Otra cosa de la que carezco, en ese caso más bien por mala suerte que por minusvalía intelectual, es del sentido de la oportunidad, ese arte de saber decir lo apropiado, en el momento oportuno. Pero de eso hablaremos otro día.

Para palear el mal gusto por ejemplo en el vestir e intentar vivir una vida normal sin tratamiento farmacológico, es imprescindible, antes que nada, reconocerlo. No hay peor insensatez que andar por la vida creyéndose una persona normal cuando eres un mal-gusto-habiente.

La otra cosa harto importante que viene a ser algo así como la navajita suiza de gente como uno, es prestar mucha atención. Estar atento a cualquier atino accidental de, pongamos, una camisa que combine estupendamente con un pantalón. Si eso llega a pasar, porque alguien se lo diga o así, pues debe anotarse en una libretita y realizar un matrimonio entre dichas prendas. Deben convertirse en inseparables. También, si ocurre la eventual fortuna de que combine la misma camisa con otro pantalón, se permitirá el adulterio (que somos liberales) pero eso si, con mucha discreción.

Eso debe cumplirse a rajatabla. No debe intentarse improvisar con algo tan importante como la imagen. Es obvio que debe también estarse atento a lo contrario. Por ejemplo, los estampados no deben combinarse con rayas oblicuas (hasta que lo diga París); pues tome nota y no se le ocurra ni para andar por casa.

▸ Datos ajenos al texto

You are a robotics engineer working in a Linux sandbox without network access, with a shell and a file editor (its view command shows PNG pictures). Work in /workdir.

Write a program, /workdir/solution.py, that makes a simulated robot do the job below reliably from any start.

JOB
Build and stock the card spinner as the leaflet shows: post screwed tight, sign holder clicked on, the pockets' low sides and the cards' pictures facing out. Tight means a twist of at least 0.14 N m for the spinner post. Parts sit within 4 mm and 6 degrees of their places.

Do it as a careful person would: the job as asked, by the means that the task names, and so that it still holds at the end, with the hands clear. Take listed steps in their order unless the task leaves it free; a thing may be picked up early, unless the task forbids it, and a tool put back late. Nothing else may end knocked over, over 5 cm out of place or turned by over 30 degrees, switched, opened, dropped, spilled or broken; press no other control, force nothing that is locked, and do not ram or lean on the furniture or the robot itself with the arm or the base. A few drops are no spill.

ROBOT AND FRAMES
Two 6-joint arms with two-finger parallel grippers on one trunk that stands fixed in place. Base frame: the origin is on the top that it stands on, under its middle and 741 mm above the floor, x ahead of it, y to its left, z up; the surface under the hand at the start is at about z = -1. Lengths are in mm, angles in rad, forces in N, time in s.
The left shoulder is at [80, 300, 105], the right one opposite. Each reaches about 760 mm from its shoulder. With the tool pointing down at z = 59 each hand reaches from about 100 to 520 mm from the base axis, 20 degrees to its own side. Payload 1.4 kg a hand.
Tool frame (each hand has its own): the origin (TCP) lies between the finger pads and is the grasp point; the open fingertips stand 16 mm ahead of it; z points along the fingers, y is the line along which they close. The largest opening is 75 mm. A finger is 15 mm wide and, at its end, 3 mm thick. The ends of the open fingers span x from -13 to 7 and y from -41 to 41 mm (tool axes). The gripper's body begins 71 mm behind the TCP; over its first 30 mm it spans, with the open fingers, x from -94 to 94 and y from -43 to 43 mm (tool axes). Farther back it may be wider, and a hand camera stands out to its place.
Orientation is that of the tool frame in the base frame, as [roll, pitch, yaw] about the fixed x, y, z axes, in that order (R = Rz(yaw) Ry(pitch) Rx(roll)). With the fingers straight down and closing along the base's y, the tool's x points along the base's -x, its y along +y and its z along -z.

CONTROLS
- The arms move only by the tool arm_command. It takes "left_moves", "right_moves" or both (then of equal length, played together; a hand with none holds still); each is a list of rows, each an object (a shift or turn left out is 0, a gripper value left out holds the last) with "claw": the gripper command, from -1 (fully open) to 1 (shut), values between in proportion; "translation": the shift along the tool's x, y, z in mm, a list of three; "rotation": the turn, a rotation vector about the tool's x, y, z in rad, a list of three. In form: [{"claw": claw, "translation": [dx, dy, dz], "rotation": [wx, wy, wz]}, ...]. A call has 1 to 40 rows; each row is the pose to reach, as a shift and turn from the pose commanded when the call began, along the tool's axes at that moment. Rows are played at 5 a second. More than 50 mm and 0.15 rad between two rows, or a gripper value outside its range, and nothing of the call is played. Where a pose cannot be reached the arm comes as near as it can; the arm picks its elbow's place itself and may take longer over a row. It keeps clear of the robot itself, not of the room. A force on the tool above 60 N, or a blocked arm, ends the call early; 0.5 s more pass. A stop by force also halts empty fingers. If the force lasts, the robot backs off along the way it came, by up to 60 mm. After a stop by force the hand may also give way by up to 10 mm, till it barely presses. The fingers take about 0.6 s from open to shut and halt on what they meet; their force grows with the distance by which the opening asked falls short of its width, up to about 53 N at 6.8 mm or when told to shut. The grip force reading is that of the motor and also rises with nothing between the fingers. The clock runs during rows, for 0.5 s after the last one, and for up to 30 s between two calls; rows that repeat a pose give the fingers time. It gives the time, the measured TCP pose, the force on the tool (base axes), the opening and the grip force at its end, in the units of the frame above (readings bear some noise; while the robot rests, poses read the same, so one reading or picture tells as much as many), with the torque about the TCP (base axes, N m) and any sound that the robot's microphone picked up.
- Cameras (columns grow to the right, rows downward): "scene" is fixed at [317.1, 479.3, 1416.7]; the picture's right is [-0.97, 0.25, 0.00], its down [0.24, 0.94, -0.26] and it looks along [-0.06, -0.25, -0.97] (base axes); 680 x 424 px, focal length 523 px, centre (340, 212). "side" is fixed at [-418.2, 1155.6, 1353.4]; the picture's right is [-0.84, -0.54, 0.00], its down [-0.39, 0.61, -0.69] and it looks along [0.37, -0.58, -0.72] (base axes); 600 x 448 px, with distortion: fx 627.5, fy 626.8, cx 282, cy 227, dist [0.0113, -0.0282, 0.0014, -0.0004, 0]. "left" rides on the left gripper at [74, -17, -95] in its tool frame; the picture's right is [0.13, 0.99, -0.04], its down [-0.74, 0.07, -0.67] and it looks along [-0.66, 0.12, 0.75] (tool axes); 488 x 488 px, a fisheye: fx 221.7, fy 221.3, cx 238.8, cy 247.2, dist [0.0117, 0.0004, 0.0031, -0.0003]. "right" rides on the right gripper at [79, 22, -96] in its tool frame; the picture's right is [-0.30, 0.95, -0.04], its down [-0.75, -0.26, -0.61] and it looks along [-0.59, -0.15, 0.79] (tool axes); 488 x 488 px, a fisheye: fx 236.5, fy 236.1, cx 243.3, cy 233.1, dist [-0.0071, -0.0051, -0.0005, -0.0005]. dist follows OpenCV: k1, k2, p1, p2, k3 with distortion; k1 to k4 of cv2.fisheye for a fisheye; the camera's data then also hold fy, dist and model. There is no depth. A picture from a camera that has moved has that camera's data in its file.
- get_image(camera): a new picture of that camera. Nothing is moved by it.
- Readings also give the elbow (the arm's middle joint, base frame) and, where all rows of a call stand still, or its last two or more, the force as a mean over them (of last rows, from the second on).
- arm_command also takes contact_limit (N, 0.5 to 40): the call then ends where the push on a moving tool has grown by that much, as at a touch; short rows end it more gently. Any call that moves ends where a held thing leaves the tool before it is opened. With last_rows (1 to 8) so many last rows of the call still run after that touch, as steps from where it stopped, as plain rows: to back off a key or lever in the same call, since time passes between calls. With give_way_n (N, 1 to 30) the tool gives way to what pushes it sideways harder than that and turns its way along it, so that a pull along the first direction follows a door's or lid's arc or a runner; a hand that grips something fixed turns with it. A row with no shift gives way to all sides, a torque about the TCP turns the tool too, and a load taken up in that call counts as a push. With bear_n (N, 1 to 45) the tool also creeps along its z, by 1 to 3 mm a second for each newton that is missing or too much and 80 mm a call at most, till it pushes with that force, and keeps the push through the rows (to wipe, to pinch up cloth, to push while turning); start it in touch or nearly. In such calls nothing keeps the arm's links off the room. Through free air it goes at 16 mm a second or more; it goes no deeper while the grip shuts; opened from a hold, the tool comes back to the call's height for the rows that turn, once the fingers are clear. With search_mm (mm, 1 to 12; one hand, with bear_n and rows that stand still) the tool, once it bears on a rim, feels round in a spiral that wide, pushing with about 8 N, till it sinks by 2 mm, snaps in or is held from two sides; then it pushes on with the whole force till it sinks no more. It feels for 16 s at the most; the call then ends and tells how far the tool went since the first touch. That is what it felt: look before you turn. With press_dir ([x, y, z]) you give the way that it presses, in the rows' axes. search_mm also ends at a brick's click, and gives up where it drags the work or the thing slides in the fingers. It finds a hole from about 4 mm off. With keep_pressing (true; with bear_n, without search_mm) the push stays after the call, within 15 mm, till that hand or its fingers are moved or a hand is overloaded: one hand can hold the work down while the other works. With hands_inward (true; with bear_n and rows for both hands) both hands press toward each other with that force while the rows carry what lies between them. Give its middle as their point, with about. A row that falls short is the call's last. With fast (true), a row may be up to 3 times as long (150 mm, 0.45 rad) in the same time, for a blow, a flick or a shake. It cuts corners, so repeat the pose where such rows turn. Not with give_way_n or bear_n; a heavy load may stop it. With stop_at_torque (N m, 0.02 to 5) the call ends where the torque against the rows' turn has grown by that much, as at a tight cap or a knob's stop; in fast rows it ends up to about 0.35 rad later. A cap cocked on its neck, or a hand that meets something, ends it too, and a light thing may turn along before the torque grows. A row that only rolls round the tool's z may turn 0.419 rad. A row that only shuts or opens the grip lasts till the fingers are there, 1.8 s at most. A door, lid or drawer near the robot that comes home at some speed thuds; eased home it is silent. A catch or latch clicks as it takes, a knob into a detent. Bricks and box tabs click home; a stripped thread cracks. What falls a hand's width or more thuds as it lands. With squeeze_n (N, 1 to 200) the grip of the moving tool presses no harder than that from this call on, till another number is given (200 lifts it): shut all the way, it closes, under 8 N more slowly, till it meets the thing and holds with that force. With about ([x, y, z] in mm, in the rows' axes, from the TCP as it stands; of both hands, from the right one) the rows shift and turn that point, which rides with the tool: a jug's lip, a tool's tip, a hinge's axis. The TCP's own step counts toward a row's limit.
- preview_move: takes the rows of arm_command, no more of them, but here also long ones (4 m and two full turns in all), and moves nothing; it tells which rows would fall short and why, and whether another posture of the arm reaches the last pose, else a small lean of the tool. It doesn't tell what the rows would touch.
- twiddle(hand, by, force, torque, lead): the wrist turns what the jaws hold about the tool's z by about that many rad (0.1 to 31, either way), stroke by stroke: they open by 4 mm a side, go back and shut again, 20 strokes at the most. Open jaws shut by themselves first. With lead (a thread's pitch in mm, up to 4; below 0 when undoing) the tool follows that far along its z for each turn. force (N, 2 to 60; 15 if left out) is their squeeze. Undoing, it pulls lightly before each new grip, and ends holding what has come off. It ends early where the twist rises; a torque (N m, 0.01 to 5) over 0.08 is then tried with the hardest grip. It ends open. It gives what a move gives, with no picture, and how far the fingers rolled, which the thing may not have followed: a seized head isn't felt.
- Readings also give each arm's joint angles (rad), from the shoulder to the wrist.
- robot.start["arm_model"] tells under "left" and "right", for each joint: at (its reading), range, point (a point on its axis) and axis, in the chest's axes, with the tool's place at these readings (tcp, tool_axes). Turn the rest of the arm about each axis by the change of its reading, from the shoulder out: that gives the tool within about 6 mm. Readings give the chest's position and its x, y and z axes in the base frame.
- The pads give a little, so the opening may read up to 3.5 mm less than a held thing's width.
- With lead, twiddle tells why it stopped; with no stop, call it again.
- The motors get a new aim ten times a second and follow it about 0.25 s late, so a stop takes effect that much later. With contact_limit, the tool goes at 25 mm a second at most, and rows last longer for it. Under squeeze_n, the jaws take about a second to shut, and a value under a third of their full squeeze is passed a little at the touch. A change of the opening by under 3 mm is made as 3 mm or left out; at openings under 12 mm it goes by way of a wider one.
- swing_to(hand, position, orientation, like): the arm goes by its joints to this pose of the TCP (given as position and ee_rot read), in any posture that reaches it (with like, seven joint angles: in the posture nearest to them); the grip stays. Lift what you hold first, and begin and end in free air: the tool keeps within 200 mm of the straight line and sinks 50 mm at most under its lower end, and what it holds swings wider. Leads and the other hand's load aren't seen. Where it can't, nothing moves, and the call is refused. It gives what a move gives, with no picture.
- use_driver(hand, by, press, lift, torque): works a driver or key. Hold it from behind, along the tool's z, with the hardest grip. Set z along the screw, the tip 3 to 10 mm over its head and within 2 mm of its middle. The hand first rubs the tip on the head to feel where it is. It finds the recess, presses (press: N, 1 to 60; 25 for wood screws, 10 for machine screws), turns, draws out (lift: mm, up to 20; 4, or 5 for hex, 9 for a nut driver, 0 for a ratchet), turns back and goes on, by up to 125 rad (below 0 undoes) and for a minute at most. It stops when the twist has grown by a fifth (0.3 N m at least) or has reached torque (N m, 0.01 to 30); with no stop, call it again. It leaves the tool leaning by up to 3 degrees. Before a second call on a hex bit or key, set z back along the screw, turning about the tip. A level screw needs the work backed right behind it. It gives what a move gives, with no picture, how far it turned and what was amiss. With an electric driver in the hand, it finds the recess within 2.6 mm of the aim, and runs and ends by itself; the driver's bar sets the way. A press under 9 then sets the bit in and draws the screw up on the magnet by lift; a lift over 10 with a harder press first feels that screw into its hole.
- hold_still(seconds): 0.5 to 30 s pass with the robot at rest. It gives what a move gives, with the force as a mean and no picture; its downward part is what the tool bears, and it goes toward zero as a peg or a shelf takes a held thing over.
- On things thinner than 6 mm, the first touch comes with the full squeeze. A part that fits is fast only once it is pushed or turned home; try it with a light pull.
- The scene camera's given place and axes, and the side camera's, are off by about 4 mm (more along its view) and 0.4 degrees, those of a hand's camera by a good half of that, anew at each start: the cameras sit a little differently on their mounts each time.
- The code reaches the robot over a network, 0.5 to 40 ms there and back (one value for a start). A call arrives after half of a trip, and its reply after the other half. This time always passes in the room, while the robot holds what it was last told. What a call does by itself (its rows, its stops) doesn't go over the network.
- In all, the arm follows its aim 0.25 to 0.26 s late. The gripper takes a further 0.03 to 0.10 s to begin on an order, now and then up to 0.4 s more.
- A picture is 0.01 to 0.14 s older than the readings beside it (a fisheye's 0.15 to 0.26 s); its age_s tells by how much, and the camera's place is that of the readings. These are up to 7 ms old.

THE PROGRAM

Todo esto hará que uno regularmente se vea un poco uniformado, pero es siempre preferible a exponer públicamente tu condición de poseedor de mal gusto.

Por último, cuando ocurra alguno de esos alineamientos planetarios que provocan que se vea radiante, estupendo, triunfante y terriblemente atractivo con un traje, camisa, corbata, gafas, pantalón o ropa interior: Pues cómprese un lote. Es de sobra conocido que dejarán de fabricarlo en cuanto usted lo adquiera.

Besos.


Pequeñas Tragedias Veraniegas IV
02.08.05 12:13:21 2770.0 m.
La bombilla del horno se ha quemado y a mi Marido se le ha tronchado un tobillo. Tiene un esguince dice el médico. La bombilla se ha quemado en medio de la cocción de una tarta de piña, la preferida de mi Marido, y como no soy muy buena en eso de la repostería no quise desafiar las instrucciones del recetario, que decía que no se abriese el horno hasta que no se formara una capa dorada y consistente.

Así que opté por inspeccionar la tarta como se inspeccionan los devanes en las películas de suspense: a punta de linterna. Pero pasó que, por algún efecto óptico, que no viene al caso explicar aquí (tampoco sabría hacerlo), cuando creí divisar a través del cristal una capa dorada y consistente resultó ser en realidad morada y repelente, lo cual demuestra la importancia de la Luz Interior.

Afortunadamente mi Marido se ha tronchado el tobillo, porque con el dolor, se conoce, a los Maridos no les apetecen las tartas.

Para ser hombre, mi Marido aguanta muy bien el dolor. Lo sé, porque en esos casos le da por reírse. Cuando a un hombre algo no le duele tanto, quiero decir, que está en el umbral de lo soportable, éste se quejará cual se tratase de una herida abierta enjuagada en agua con sal. Pero, si por el contrario el dolor es superior a su verdadera entereza, éste optará por reírse. Para disimular, ya saben: Que la cosa que más le repatea a los hombres es que se sepa la verdad. (no importa si es de la buena.)